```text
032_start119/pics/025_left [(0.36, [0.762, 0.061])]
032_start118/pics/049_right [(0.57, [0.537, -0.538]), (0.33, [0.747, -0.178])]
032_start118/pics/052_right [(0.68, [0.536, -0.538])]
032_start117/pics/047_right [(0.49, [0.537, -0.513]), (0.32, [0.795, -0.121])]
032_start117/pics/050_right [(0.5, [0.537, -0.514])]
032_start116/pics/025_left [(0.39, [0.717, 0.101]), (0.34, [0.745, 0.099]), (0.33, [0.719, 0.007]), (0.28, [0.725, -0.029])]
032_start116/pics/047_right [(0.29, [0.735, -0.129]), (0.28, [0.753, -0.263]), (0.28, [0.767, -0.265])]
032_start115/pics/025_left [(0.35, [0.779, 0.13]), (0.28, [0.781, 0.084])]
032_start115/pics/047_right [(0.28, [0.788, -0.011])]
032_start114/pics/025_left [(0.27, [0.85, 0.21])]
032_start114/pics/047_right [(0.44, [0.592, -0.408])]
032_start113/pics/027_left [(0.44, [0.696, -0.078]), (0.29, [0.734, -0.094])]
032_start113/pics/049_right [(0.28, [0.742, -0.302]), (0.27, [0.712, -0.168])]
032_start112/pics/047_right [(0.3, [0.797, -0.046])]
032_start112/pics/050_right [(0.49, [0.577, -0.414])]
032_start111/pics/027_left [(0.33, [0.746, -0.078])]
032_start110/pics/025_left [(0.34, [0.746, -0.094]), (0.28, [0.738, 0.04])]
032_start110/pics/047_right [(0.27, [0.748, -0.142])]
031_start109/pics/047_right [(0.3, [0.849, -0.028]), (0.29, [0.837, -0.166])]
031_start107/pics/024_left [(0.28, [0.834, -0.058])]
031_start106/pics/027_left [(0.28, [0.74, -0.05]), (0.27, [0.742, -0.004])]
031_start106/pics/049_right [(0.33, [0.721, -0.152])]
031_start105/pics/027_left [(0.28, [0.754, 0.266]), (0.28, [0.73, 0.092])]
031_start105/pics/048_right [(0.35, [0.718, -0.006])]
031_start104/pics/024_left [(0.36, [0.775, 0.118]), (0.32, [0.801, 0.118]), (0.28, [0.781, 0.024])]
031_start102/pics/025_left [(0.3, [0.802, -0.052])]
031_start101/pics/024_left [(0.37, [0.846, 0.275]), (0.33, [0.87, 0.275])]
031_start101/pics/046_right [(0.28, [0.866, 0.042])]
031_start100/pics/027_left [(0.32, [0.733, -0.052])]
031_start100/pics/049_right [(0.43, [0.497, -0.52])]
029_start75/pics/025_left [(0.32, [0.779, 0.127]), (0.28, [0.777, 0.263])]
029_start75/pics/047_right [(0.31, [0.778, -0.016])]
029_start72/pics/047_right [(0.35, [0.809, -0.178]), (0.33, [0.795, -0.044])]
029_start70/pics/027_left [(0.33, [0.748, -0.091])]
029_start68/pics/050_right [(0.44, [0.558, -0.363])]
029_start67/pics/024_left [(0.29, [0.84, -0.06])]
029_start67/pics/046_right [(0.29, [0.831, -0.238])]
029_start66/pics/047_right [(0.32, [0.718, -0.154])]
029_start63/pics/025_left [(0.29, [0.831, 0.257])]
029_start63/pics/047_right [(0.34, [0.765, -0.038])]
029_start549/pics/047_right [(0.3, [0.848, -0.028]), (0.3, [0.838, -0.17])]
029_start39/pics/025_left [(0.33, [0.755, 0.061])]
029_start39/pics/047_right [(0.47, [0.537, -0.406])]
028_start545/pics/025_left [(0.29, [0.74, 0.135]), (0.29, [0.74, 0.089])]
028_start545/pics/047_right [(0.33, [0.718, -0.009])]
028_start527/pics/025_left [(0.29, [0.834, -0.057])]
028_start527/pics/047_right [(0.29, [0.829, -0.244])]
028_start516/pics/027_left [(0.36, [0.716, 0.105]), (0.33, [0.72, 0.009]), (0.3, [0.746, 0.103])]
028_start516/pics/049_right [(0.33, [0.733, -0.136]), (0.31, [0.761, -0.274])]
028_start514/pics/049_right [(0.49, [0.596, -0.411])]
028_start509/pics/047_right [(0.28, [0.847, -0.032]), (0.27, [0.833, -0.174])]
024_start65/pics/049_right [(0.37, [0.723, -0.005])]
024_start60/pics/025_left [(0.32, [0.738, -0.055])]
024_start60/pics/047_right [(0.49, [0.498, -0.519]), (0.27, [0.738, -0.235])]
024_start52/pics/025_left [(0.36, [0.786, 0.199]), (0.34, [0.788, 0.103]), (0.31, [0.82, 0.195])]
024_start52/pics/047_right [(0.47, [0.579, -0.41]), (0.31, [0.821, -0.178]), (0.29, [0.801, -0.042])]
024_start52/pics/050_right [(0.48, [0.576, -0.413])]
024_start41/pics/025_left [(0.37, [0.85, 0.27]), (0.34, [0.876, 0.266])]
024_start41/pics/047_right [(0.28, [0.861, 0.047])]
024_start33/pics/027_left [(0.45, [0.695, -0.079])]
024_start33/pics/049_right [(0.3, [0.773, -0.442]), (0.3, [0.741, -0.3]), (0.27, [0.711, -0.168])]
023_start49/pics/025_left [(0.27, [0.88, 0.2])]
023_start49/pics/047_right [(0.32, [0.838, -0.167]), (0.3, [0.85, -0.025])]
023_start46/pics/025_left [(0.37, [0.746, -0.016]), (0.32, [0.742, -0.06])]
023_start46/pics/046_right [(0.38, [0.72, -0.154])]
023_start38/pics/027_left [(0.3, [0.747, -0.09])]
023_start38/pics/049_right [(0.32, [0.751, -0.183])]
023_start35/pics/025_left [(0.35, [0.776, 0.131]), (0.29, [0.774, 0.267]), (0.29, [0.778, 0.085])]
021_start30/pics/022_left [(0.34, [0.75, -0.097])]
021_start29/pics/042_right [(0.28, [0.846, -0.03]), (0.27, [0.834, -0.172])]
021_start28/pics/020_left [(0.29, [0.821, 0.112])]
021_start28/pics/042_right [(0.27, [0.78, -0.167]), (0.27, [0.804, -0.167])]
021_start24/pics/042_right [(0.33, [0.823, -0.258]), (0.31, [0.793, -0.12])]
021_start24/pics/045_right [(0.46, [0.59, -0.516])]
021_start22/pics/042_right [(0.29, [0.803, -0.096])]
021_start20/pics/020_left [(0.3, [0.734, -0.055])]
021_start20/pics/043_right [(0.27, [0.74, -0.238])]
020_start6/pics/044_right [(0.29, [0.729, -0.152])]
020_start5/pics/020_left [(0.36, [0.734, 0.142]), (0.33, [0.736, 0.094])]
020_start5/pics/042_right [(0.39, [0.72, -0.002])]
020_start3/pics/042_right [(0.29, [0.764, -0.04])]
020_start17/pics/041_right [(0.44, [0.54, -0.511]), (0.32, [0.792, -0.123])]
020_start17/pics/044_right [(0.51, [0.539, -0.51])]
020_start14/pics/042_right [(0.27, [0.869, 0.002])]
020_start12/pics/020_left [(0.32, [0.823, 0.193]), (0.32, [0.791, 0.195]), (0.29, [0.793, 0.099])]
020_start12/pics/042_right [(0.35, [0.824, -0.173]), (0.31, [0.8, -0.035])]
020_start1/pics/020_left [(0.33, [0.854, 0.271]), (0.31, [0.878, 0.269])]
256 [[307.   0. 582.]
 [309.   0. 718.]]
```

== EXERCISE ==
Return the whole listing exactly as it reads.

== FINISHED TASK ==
```text
032_start119/pics/025_left [(0.36, [0.762, 0.061])]
032_start118/pics/049_right [(0.57, [0.537, -0.538]), (0.33, [0.747, -0.178])]
032_start118/pics/052_right [(0.68, [0.536, -0.538])]
032_start117/pics/047_right [(0.49, [0.537, -0.513]), (0.32, [0.795, -0.121])]
032_start117/pics/050_right [(0.5, [0.537, -0.514])]
032_start116/pics/025_left [(0.39, [0.717, 0.101]), (0.34, [0.745, 0.099]), (0.33, [0.719, 0.007]), (0.28, [0.725, -0.029])]
032_start116/pics/047_right [(0.29, [0.735, -0.129]), (0.28, [0.753, -0.263]), (0.28, [0.767, -0.265])]
032_start115/pics/025_left [(0.35, [0.779, 0.13]), (0.28, [0.781, 0.084])]
032_start115/pics/047_right [(0.28, [0.788, -0.011])]
032_start114/pics/025_left [(0.27, [0.85, 0.21])]
032_start114/pics/047_right [(0.44, [0.592, -0.408])]
032_start113/pics/027_left [(0.44, [0.696, -0.078]), (0.29, [0.734, -0.094])]
032_start113/pics/049_right [(0.28, [0.742, -0.302]), (0.27, [0.712, -0.168])]
032_start112/pics/047_right [(0.3, [0.797, -0.046])]
032_start112/pics/050_right [(0.49, [0.577, -0.414])]
032_start111/pics/027_left [(0.33, [0.746, -0.078])]
032_start110/pics/025_left [(0.34, [0.746, -0.094]), (0.28, [0.738, 0.04])]
032_start110/pics/047_right [(0.27, [0.748, -0.142])]
031_start109/pics/047_right [(0.3, [0.849, -0.028]), (0.29, [0.837, -0.166])]
031_start107/pics/024_left [(0.28, [0.834, -0.058])]
031_start106/pics/027_left [(0.28, [0.74, -0.05]), (0.27, [0.742, -0.004])]
031_start106/pics/049_right [(0.33, [0.721, -0.152])]
031_start105/pics/027_left [(0.28, [0.754, 0.266]), (0.28, [0.73, 0.092])]
031_start105/pics/048_right [(0.35, [0.718, -0.006])]
031_start104/pics/024_left [(0.36, [0.775, 0.118]), (0.32, [0.801, 0.118]), (0.28, [0.781, 0.024])]
031_start102/pics/025_left [(0.3, [0.802, -0.052])]
031_start101/pics/024_left [(0.37, [0.846, 0.275]), (0.33, [0.87, 0.275])]
031_start101/pics/046_right [(0.28, [0.866, 0.042])]
031_start100/pics/027_left [(0.32, [0.733, -0.052])]
031_start100/pics/049_right [(0.43, [0.497, -0.52])]
029_start75/pics/025_left [(0.32, [0.779, 0.127]), (0.28, [0.777, 0.263])]
029_start75/pics/047_right [(0.31, [0.778, -0.016])]
029_start72/pics/047_right [(0.35, [0.809, -0.178]), (0.33, [0.795, -0.044])]
029_start70/pics/027_left [(0.33, [0.748, -0.091])]
029_start68/pics/050_right [(0.44, [0.558, -0.363])]
029_start67/pics/024_left [(0.29, [0.84, -0.06])]
029_start67/pics/046_right [(0.29, [0.831, -0.238])]
029_start66/pics/047_right [(0.32, [0.718, -0.154])]
029_start63/pics/025_left [(0.29, [0.831, 0.257])]
029_start63/pics/047_right [(0.34, [0.765, -0.038])]
029_start549/pics/047_right [(0.3, [0.848, -0.028]), (0.3, [0.838, -0.17])]
029_start39/pics/025_left [(0.33, [0.755, 0.061])]
029_start39/pics/047_right [(0.47, [0.537, -0.406])]
028_start545/pics/025_left [(0.29, [0.74, 0.135]), (0.29, [0.74, 0.089])]
028_start545/pics/047_right [(0.33, [0.718, -0.009])]
028_start527/pics/025_left [(0.29, [0.834, -0.057])]
028_start527/pics/047_right [(0.29, [0.829, -0.244])]
028_start516/pics/027_left [(0.36, [0.716, 0.105]), (0.33, [0.72, 0.009]), (0.3, [0.746, 0.103])]
028_start516/pics/049_right [(0.33, [0.733, -0.136]), (0.31, [0.761, -0.274])]
028_start514/pics/049_right [(0.49, [0.596, -0.411])]
028_start509/pics/047_right [(0.28, [0.847, -0.032]), (0.27, [0.833, -0.174])]
024_start65/pics/049_right [(0.37, [0.723, -0.005])]
024_start60/pics/025_left [(0.32, [0.738, -0.055])]
024_start60/pics/047_right [(0.49, [0.498, -0.519]), (0.27, [0.738, -0.235])]
024_start52/pics/025_left [(0.36, [0.786, 0.199]), (0.34, [0.788, 0.103]), (0.31, [0.82, 0.195])]
024_start52/pics/047_right [(0.47, [0.579, -0.41]), (0.31, [0.821, -0.178]), (0.29, [0.801, -0.042])]
024_start52/pics/050_right [(0.48, [0.576, -0.413])]
024_start41/pics/025_left [(0.37, [0.85, 0.27]), (0.34, [0.876, 0.266])]
024_start41/pics/047_right [(0.28, [0.861, 0.047])]
024_start33/pics/027_left [(0.45, [0.695, -0.079])]
024_start33/pics/049_right [(0.3, [0.773, -0.442]), (0.3, [0.741, -0.3]), (0.27, [0.711, -0.168])]
023_start49/pics/025_left [(0.27, [0.88, 0.2])]
023_start49/pics/047_right [(0.32, [0.838, -0.167]), (0.3, [0.85, -0.025])]
023_start46/pics/025_left [(0.37, [0.746, -0.016]), (0.32, [0.742, -0.06])]
023_start46/pics/046_right [(0.38, [0.72, -0.154])]
023_start38/pics/027_left [(0.3, [0.747, -0.09])]
023_start38/pics/049_right [(0.32, [0.751, -0.183])]
023_start35/pics/025_left [(0.35, [0.776, 0.131]), (0.29, [0.774, 0.267]), (0.29, [0.778, 0.085])]
021_start30/pics/022_left [(0.34, [0.75, -0.097])]
021_start29/pics/042_right [(0.28, [0.846, -0.03]), (0.27, [0.834, -0.172])]
021_start28/pics/020_left [(0.29, [0.821, 0.112])]
021_start28/pics/042_right [(0.27, [0.78, -0.167]), (0.27, [0.804, -0.167])]
021_start24/pics/042_right [(0.33, [0.823, -0.258]), (0.31, [0.793, -0.12])]
021_start24/pics/045_right [(0.46, [0.59, -0.516])]
021_start22/pics/042_right [(0.29, [0.803, -0.096])]
021_start20/pics/020_left [(0.3, [0.734, -0.055])]
021_start20/pics/043_right [(0.27, [0.74, -0.238])]
020_start6/pics/044_right [(0.29, [0.729, -0.152])]
020_start5/pics/020_left [(0.36, [0.734, 0.142]), (0.33, [0.736, 0.094])]
020_start5/pics/042_right [(0.39, [0.72, -0.002])]
020_start3/pics/042_right [(0.29, [0.764, -0.04])]
020_start17/pics/041_right [(0.44, [0.54, -0.511]), (0.32, [0.792, -0.123])]
020_start17/pics/044_right [(0.51, [0.539, -0.51])]
020_start14/pics/042_right [(0.27, [0.869, 0.002])]
020_start12/pics/020_left [(0.32, [0.823, 0.193]), (0.32, [0.791, 0.195]), (0.29, [0.793, 0.099])]
020_start12/pics/042_right [(0.35, [0.824, -0.173]), (0.31, [0.8, -0.035])]
020_start1/pics/020_left [(0.33, [0.854, 0.271]), (0.31, [0.878, 0.269])]
256 [[307.   0. 582.]
 [309.   0. 718.]]
```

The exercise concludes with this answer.